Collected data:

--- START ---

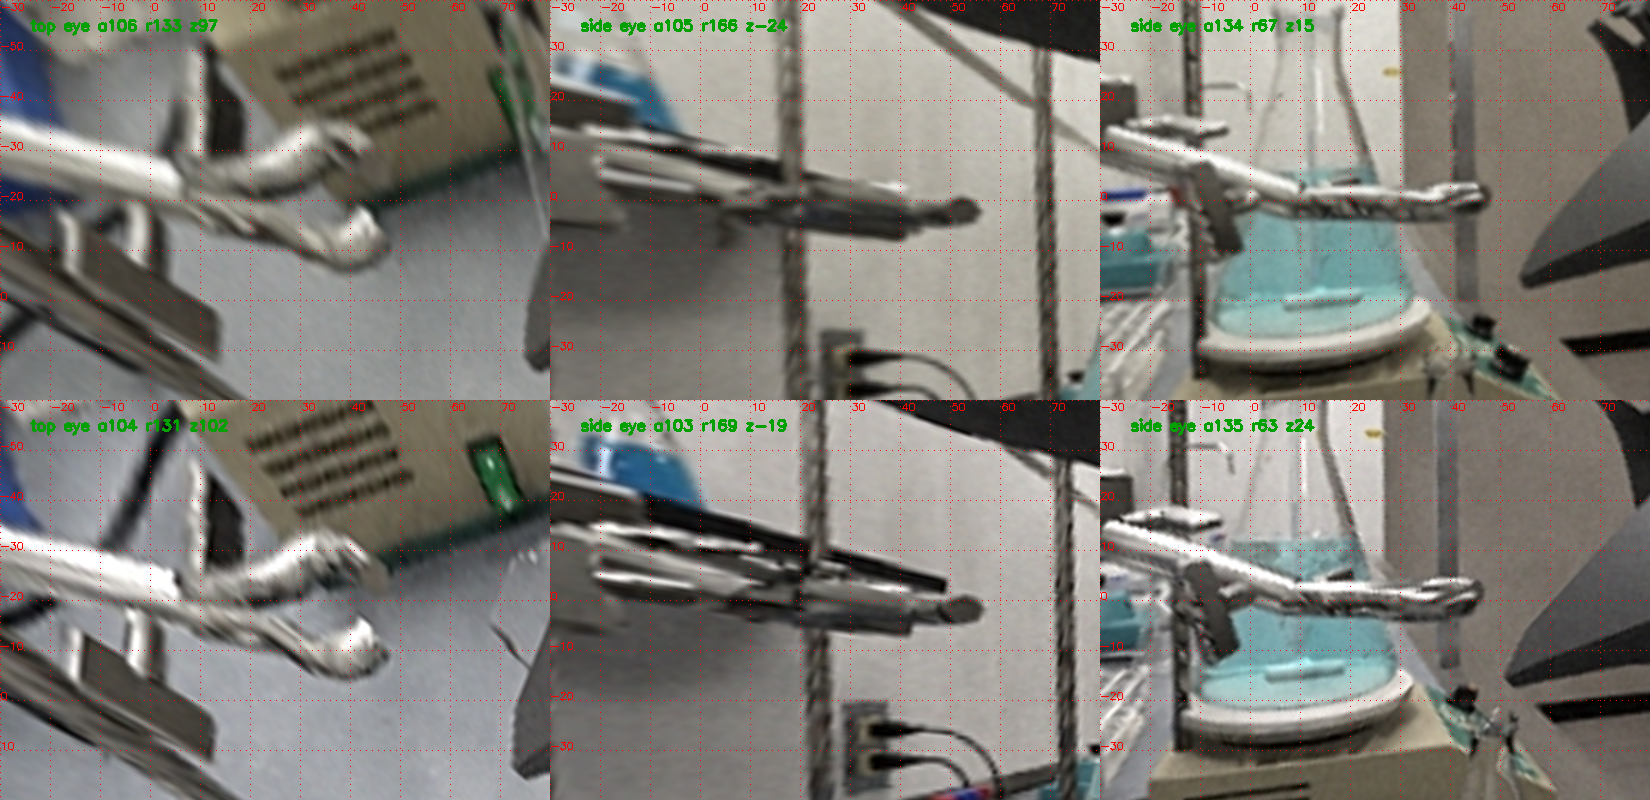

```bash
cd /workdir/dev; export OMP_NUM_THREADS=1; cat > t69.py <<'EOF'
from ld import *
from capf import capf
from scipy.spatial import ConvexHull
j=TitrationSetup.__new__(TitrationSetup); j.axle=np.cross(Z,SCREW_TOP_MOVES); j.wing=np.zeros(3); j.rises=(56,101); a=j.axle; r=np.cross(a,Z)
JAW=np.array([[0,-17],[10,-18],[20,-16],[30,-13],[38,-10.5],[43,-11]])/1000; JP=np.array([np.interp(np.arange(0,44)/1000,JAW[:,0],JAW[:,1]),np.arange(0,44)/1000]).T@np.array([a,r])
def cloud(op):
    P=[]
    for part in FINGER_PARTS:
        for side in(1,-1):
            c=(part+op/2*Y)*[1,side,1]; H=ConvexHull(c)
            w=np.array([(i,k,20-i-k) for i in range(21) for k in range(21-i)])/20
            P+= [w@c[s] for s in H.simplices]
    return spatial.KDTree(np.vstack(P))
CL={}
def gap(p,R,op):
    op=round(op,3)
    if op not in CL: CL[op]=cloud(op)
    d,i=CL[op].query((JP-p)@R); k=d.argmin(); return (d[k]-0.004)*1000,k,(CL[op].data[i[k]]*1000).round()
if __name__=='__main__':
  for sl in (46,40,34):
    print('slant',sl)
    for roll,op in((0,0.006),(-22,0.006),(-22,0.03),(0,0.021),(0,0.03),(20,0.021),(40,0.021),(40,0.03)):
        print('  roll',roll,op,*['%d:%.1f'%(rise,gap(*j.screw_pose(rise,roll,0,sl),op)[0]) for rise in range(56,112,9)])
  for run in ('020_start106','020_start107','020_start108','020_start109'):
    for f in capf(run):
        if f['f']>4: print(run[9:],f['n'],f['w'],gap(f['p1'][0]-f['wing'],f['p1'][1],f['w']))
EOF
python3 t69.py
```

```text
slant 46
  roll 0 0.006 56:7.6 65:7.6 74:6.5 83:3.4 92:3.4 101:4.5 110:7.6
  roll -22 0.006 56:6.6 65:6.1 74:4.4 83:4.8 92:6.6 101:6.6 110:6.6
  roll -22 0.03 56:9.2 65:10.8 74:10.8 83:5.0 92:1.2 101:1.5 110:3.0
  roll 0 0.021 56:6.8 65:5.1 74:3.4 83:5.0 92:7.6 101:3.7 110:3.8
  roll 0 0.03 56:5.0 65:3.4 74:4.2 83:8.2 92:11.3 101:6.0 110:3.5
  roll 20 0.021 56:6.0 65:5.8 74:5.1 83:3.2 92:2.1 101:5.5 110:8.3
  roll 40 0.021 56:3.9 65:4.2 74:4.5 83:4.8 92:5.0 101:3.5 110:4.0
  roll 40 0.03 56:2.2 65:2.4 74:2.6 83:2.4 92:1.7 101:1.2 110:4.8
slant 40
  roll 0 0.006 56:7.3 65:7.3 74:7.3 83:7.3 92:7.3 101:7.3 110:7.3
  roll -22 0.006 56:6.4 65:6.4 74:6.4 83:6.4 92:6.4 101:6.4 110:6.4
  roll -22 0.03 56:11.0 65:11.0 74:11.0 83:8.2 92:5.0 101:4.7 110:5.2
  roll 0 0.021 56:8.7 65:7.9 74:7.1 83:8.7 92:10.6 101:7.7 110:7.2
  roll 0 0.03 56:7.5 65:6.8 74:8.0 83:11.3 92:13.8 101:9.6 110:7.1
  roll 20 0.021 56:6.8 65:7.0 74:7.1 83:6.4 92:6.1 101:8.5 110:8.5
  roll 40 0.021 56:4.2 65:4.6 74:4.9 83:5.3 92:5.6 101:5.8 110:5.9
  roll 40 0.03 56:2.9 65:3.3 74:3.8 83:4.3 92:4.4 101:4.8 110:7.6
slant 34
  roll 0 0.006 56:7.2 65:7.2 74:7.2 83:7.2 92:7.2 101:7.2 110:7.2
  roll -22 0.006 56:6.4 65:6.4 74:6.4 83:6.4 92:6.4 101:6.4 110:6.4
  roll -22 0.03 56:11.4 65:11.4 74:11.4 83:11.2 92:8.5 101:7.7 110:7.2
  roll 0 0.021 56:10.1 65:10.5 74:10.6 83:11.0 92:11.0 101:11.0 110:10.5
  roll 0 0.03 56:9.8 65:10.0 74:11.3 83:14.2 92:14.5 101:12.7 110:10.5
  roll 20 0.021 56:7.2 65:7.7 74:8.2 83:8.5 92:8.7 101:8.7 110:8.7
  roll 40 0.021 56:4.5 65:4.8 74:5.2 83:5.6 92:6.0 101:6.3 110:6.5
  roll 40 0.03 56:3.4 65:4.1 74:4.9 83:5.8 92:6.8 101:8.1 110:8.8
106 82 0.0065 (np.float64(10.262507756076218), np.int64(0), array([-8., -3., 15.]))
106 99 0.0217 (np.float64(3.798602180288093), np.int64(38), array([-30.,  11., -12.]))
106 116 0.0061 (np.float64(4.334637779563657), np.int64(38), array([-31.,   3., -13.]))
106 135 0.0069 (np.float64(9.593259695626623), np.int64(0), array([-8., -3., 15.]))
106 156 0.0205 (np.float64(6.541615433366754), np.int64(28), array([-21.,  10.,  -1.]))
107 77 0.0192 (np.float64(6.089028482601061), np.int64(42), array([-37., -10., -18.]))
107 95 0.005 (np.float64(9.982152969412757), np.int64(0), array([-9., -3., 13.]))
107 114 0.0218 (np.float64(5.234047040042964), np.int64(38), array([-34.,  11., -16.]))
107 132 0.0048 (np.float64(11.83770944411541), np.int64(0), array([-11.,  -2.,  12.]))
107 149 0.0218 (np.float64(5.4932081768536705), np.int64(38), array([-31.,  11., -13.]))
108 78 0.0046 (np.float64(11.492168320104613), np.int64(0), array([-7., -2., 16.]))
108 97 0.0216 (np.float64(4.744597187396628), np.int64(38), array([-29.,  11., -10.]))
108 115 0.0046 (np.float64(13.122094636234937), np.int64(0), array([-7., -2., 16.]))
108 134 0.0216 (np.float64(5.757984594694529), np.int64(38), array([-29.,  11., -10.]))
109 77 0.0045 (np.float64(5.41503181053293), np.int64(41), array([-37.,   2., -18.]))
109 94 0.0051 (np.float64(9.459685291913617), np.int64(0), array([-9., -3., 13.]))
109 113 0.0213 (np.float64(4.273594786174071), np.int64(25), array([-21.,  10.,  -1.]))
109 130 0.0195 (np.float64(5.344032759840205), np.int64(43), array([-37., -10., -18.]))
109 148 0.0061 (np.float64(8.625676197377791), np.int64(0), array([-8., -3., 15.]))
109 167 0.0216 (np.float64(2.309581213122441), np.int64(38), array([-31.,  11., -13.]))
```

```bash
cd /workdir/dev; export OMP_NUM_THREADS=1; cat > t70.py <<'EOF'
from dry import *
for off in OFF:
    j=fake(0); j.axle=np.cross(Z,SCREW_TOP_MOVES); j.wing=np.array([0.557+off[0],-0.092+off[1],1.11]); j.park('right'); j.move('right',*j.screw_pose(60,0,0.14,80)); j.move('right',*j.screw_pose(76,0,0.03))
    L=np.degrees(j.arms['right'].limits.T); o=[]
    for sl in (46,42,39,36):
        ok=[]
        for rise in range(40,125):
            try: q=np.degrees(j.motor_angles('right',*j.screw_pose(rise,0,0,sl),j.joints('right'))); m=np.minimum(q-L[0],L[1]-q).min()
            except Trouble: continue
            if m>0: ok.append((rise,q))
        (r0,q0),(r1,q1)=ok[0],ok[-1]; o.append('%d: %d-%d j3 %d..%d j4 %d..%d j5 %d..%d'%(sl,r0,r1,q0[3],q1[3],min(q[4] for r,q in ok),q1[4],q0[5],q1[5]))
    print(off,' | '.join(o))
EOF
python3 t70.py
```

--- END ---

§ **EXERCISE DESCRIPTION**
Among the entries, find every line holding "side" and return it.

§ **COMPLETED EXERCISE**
        for side in(1,-1):
            c=(part+op/2*Y)*[1,side,1]; H=ConvexHull(c)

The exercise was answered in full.